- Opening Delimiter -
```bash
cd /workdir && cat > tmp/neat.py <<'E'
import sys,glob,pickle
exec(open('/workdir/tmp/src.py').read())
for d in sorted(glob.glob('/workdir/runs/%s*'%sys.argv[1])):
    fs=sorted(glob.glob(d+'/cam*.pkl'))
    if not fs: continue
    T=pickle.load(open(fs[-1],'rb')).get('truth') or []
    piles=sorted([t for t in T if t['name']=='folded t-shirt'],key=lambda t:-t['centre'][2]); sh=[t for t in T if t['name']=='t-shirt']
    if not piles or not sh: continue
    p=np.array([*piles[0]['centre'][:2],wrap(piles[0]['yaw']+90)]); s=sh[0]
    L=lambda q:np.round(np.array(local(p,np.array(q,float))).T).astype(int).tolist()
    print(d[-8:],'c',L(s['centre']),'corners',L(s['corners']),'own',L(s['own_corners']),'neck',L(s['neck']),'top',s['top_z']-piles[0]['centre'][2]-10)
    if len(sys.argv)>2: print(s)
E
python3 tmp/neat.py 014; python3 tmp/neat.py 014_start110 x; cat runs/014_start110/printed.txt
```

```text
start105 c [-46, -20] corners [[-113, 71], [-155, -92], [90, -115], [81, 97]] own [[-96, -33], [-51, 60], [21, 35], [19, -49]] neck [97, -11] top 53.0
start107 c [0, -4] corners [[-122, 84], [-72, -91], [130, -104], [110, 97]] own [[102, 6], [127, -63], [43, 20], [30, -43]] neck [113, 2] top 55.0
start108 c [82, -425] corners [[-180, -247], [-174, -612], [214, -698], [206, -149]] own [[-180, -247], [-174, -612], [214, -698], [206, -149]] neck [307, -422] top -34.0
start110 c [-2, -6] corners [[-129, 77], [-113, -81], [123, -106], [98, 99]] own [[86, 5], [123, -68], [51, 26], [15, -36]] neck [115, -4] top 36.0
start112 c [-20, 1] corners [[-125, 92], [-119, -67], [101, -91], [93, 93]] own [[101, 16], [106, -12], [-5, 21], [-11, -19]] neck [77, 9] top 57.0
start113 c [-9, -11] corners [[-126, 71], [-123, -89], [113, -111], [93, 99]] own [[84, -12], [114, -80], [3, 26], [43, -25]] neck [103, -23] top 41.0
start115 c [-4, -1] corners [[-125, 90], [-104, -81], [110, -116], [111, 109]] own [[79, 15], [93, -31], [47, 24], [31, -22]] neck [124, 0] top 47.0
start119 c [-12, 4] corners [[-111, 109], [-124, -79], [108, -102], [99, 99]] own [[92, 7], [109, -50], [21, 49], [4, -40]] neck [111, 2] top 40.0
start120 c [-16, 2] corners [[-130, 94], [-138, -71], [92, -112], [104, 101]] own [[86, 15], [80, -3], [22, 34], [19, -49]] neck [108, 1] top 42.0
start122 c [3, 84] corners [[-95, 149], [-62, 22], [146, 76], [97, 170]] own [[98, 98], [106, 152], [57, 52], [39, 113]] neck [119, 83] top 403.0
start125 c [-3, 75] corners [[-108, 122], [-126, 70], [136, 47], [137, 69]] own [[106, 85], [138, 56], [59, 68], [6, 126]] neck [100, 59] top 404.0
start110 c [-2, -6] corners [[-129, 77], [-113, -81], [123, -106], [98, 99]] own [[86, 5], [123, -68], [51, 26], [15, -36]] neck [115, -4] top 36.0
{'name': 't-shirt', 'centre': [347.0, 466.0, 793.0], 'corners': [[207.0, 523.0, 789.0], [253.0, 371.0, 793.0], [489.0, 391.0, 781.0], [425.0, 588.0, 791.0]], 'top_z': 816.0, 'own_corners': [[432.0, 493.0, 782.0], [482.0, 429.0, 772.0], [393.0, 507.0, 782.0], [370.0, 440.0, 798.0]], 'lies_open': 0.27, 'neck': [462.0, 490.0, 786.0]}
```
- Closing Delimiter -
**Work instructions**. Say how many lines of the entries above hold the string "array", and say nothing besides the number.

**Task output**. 2